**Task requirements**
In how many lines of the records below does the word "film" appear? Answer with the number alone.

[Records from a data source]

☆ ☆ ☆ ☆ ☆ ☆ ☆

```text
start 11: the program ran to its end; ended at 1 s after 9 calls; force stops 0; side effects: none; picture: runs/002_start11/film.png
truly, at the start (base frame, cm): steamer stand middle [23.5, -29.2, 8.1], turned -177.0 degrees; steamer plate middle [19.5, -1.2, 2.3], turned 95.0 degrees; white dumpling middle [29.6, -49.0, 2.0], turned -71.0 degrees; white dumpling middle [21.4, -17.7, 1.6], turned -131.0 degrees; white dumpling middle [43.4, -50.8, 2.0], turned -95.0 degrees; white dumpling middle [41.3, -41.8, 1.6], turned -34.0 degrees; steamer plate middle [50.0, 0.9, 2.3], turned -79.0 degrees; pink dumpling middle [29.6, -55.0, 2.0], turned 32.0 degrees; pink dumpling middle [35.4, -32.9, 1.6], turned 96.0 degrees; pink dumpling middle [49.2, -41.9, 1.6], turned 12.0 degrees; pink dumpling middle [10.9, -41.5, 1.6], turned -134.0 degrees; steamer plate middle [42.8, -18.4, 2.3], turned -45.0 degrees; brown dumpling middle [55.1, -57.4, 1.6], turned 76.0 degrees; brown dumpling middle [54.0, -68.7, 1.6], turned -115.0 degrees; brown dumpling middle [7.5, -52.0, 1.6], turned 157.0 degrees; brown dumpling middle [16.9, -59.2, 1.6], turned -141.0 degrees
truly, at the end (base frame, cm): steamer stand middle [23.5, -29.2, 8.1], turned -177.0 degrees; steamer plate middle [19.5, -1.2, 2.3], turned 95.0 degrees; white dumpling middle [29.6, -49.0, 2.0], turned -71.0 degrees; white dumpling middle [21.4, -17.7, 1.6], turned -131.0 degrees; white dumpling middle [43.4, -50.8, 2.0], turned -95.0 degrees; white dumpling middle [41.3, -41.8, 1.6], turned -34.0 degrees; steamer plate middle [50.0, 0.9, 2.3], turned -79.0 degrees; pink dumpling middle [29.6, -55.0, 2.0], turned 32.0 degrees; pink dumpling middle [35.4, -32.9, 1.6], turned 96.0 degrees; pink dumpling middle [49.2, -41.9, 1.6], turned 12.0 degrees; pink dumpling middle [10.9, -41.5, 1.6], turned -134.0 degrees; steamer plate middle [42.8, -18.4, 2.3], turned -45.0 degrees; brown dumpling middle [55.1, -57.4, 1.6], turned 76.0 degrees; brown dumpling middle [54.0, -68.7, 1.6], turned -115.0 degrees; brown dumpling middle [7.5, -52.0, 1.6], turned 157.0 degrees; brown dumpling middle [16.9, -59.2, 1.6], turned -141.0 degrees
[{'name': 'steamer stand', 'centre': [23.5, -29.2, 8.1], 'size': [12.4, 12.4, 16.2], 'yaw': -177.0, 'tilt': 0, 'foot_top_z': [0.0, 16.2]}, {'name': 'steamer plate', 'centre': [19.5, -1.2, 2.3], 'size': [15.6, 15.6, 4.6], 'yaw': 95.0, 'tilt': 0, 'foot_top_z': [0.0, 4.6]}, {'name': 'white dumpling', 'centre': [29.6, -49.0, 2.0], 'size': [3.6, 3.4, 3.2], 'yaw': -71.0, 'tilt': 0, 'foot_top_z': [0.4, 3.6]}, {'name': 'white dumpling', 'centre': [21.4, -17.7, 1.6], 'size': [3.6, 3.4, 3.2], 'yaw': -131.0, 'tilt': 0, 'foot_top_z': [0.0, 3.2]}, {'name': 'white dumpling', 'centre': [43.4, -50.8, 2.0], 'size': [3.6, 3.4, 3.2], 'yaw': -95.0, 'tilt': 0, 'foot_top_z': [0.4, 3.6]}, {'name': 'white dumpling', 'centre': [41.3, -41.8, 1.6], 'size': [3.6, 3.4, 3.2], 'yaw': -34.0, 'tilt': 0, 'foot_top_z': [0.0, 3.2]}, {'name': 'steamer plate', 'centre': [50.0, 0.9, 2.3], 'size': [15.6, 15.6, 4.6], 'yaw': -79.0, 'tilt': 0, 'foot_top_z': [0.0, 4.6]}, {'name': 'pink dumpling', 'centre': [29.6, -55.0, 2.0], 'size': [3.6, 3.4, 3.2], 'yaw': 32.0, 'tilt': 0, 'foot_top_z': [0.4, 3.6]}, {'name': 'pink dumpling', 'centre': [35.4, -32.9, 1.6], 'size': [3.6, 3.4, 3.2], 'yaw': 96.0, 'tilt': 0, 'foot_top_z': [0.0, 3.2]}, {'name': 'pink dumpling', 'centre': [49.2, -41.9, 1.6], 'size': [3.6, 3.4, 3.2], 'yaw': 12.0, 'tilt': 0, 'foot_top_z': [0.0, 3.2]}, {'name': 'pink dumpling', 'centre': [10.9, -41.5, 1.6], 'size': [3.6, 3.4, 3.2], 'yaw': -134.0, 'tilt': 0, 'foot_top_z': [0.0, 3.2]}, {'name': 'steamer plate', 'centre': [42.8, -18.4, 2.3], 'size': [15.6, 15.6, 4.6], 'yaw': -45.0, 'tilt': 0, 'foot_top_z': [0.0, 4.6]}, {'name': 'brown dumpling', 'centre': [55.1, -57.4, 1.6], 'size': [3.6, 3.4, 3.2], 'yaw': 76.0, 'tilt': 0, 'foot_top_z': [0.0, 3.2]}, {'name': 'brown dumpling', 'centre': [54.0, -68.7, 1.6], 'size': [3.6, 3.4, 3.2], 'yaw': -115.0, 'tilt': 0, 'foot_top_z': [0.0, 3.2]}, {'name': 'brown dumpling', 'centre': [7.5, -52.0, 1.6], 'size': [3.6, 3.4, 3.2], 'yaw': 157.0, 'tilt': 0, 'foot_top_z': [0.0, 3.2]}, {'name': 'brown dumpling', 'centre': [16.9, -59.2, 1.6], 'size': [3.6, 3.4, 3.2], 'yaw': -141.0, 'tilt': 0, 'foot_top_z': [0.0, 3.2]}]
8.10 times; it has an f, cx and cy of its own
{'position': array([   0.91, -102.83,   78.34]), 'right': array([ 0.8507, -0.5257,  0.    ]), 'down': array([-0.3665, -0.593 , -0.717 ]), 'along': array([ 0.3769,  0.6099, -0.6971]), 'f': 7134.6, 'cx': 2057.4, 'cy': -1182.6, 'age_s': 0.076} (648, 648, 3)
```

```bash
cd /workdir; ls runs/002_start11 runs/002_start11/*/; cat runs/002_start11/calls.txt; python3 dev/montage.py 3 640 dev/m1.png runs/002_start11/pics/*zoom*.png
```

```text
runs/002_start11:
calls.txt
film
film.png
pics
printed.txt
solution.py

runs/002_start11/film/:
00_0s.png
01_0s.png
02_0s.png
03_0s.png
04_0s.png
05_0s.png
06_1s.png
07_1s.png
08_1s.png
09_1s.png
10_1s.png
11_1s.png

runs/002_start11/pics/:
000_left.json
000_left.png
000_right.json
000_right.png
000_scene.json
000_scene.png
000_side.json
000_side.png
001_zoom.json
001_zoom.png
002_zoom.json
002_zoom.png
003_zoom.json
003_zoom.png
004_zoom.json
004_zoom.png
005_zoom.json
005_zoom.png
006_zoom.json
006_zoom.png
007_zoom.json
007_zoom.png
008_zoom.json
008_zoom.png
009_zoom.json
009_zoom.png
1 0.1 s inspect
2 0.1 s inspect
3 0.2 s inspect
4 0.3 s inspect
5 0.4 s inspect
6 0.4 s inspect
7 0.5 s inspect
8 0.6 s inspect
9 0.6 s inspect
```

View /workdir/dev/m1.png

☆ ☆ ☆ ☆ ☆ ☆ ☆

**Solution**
4